En el 2002 le tocó el turno a Hamburgo. Octubre. Hacía frío, soplaba el viento del norte, las nubes, con su vientre cargado de lluvia, parecían formar un pasadizo con el agua de los canales por donde se delizaba la lancha que nos adentraba en Jungfernstieg, hacia el delta del Elba. Fue un recorrido fascinante. Los muelles estaban desiertos, en silencio. Sólo se escuchaba el ronroneo del barco. Un laberinto de canales. Puentes, rincones y casas hermosas, pero son los almacenes, esas hileras de edificios de ladrillo rojo los que aportan al puerto su singularidad, formando una ciudad independiente, personalísima, construída en 1880 para almacenar y distribuir la mercancía que llegaba de Oriente: café, especias, trigo, alfombras orientales... Algunos edificios aún conservan en sus ventanas los carteles que anuncian el producto que almacenan. Un lugar inquietante.
Cuando salimos del metro, en S. Pauli, llueve sobre el Reeperbahn, el barrio rojo de Hamburgo. Los anuncios de neon se reflejan en los charcos, todo brilla. En ambas aceras se suceden los sex shops y los establecimientos de streeptease, salpicados con bares y pequeños restaurantes. Grandes fotos en los escaparates con escenas explícitas de su oferta. Parece que estamos en Las Vegas. Pese a la lluvia y el frío, mucha gente paseando bajo los paraguas. Desde las puertas de los locales, chicos y chicas llaman la atención de los transeuntes, invitándoles a entrar. Gente joven trapicheando, alguno en pleno viaje tirado en el suelo. No puedo evitar comparar Reeperbahn con De Wallen en Amsterdam y, pese a que este último cuenta con sus famosos escaparates con las mujeres desnudas, siento que el barrio rojo de Hamburgo es más sórdido, más inquietante.

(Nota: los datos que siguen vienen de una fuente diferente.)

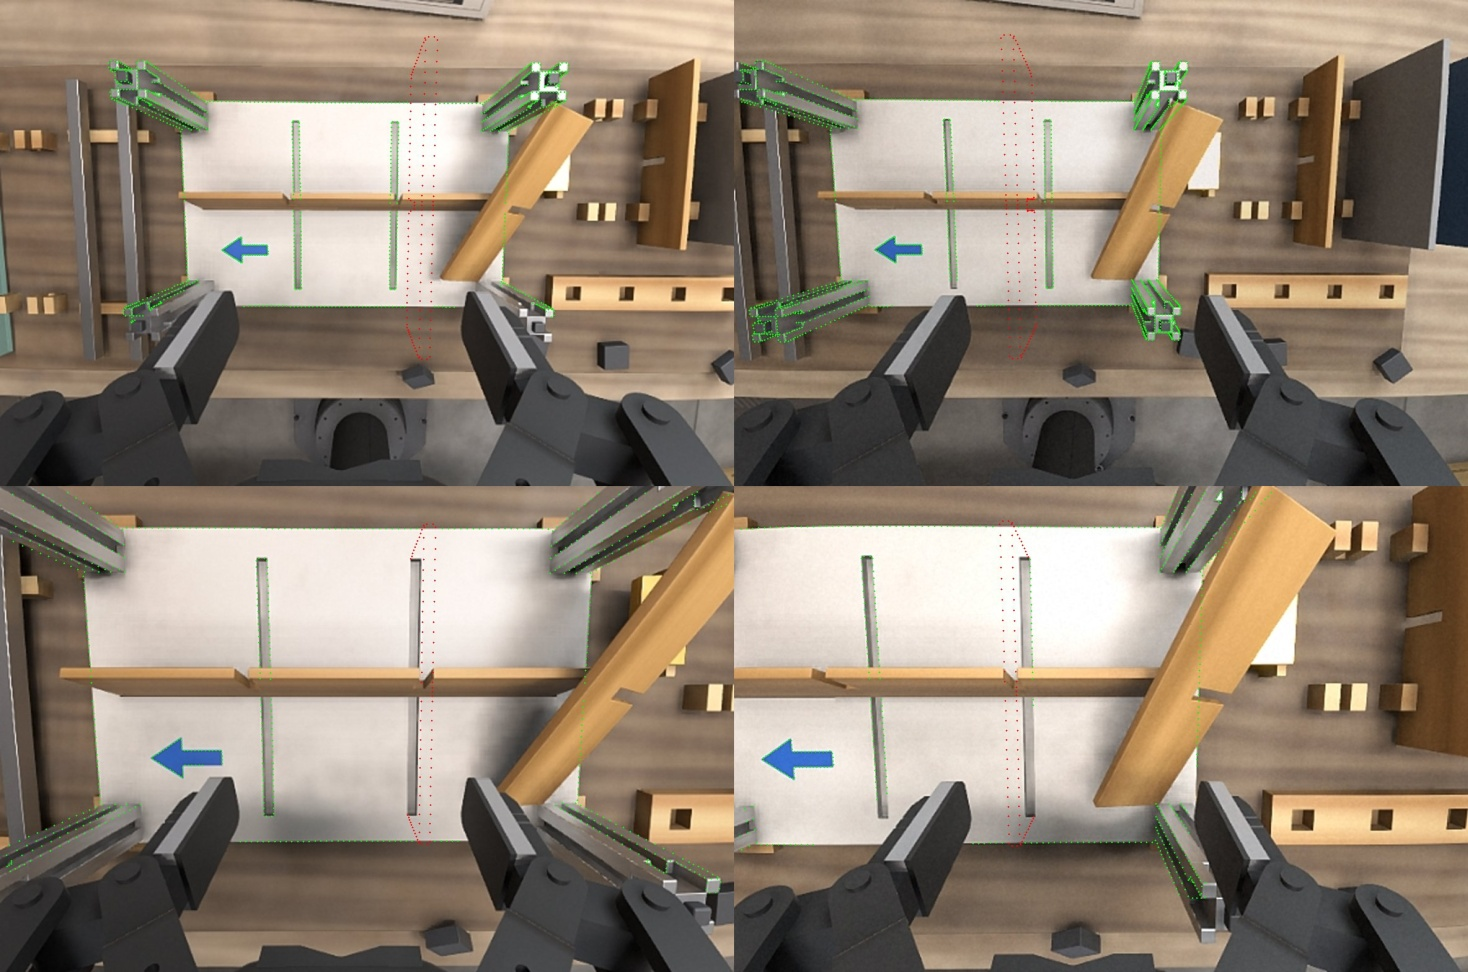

Como contrapunto, leo "Hyperión", de Hölderlin.
Hay un olvido de toda existencia, un callar de nuestro ser, que es como si lo hubiéramos encontrado todo. Hay un callar, un olvido de toda existencia en que es como si hubiéramos perdido todo, una noche de nuestra alma en que no nos alumbra el centelleo de ningún astro, ni siquiera un tizón de leña seca.
En un coche alquilado viajamos hasta Timmendorfer Strand, un pueblo de veraneo, a orillas del Báltico, a 20 Km de Lübeck. Excepto dos edificios altos que rompen la armonía, el lugar es precioso: pequeñas calles arboladas, chalets con cuidados jardines y casas solariegas rehabilitadas. Y la playa enorme, de arena blanca finísima plagada de delicadas conchas. Un muelle de madera pintada de blanco se adentra en el agua. Pese al frío pasean por la orilla familias con niños pequeños, parejas con perros. El mar está quieto, sin olas, gris como el cielo. La luz brilla, blanca, transparente.
Sigo con Hyperion:
Eso es lo que nos hace pobres en medio de toda riqueza, que no podamos estar solos, que el amor no muera en nosotros por mucho que vivamos.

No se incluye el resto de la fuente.